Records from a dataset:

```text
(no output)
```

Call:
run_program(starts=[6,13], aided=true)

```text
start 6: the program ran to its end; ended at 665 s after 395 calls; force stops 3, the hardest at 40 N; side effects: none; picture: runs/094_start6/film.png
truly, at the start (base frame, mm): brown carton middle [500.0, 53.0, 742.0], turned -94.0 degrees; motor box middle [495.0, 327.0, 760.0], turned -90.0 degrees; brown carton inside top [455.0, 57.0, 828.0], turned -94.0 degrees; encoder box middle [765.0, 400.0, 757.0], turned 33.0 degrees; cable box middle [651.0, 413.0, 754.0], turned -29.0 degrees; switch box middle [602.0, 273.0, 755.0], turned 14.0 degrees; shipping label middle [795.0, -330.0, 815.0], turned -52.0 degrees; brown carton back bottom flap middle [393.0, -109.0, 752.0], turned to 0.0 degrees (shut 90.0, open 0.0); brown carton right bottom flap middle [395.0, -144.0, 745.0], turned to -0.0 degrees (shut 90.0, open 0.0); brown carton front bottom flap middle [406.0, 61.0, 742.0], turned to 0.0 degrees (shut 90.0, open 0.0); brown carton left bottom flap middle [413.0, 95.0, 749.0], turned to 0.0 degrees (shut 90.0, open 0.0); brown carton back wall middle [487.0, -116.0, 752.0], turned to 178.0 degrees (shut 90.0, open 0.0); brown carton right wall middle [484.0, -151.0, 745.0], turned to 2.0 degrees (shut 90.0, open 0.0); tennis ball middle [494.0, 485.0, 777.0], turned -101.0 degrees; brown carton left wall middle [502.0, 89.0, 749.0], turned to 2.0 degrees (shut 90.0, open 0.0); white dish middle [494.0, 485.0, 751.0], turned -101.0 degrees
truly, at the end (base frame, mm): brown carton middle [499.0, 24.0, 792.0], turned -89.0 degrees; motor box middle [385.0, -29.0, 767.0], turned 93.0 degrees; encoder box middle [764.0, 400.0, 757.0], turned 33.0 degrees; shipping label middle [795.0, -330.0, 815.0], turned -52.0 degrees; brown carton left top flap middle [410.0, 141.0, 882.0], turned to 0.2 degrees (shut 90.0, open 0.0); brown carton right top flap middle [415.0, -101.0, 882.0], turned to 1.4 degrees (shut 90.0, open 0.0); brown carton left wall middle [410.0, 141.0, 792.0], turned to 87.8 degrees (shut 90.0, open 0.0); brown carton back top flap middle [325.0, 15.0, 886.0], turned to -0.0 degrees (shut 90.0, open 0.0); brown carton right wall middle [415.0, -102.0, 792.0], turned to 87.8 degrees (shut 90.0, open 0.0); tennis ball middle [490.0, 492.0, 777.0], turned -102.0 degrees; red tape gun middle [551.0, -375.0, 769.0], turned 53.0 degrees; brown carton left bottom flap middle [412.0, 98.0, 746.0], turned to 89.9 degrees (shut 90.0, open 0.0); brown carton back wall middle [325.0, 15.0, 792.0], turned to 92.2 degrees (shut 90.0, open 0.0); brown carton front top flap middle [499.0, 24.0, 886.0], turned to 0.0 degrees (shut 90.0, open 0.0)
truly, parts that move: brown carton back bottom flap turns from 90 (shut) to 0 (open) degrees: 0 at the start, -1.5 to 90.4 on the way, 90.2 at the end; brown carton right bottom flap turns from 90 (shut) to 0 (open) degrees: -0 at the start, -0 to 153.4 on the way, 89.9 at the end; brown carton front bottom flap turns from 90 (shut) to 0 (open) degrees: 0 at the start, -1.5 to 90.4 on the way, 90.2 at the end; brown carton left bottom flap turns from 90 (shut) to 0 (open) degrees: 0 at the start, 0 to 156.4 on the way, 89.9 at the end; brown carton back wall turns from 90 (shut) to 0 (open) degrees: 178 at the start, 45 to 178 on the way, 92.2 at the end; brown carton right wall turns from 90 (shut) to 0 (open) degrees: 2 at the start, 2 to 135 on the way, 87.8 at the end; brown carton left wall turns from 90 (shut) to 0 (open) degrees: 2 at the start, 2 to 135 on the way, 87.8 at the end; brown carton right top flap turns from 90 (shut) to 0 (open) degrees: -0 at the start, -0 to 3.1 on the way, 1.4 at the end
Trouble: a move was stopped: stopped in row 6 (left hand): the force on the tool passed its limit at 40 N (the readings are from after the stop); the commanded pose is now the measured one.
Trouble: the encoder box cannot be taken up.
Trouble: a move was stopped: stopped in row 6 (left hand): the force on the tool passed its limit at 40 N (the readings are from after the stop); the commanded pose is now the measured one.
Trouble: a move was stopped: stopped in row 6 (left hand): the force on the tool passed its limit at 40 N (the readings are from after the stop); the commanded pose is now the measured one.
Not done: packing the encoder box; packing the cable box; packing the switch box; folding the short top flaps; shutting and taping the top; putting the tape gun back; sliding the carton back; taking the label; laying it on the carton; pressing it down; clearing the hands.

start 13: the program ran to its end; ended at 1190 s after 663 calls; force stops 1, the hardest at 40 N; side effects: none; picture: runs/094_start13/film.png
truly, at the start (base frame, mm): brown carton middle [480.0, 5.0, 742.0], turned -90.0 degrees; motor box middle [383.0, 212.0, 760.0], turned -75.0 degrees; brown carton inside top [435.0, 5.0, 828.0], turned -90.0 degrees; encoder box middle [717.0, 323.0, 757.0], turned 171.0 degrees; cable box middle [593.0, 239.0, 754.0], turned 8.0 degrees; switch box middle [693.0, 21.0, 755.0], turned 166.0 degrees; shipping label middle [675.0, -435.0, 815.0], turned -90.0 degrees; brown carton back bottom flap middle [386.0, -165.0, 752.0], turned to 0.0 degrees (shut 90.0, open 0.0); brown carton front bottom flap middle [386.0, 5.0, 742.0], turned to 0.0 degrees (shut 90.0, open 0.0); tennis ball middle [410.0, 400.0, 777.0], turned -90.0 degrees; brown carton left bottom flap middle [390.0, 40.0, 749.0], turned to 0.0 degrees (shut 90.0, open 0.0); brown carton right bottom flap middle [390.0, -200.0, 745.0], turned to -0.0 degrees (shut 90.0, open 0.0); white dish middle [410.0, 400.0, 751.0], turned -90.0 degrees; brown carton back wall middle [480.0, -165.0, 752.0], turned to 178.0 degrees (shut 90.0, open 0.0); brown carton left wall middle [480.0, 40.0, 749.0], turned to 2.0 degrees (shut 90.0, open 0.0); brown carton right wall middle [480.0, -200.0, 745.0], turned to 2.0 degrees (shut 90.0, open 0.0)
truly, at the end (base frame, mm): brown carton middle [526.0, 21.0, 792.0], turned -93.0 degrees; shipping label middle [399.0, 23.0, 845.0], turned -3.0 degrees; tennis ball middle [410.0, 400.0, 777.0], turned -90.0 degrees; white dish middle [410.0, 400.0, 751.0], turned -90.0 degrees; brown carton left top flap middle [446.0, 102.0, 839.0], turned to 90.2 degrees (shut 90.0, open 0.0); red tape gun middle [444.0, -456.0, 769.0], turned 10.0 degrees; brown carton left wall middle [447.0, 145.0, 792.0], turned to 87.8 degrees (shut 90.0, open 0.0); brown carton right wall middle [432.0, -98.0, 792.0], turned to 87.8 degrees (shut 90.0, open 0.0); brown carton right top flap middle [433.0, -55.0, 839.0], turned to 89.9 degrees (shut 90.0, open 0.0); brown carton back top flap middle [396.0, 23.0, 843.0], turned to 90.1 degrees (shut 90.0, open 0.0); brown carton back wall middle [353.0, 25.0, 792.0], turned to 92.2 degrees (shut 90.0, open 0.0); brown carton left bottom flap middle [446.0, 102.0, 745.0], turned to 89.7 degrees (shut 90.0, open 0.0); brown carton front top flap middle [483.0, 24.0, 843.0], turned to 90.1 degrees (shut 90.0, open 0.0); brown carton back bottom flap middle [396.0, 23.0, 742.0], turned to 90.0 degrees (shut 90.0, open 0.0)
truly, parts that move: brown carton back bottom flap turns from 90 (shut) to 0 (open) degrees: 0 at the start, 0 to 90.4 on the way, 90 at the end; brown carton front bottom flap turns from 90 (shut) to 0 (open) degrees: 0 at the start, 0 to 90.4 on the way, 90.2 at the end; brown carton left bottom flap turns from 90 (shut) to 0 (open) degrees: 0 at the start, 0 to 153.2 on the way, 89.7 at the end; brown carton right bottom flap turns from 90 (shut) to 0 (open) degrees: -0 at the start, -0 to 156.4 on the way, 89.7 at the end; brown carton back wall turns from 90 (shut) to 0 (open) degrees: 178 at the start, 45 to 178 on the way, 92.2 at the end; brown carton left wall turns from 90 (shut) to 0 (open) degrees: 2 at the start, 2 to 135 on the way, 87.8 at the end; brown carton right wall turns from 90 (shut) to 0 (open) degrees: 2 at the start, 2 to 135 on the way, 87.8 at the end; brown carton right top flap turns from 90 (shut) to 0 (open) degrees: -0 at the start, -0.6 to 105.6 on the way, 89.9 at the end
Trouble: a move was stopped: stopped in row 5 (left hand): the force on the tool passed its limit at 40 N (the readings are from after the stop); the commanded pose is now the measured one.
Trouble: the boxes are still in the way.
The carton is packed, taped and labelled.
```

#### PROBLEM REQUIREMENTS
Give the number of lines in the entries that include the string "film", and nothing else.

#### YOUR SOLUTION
2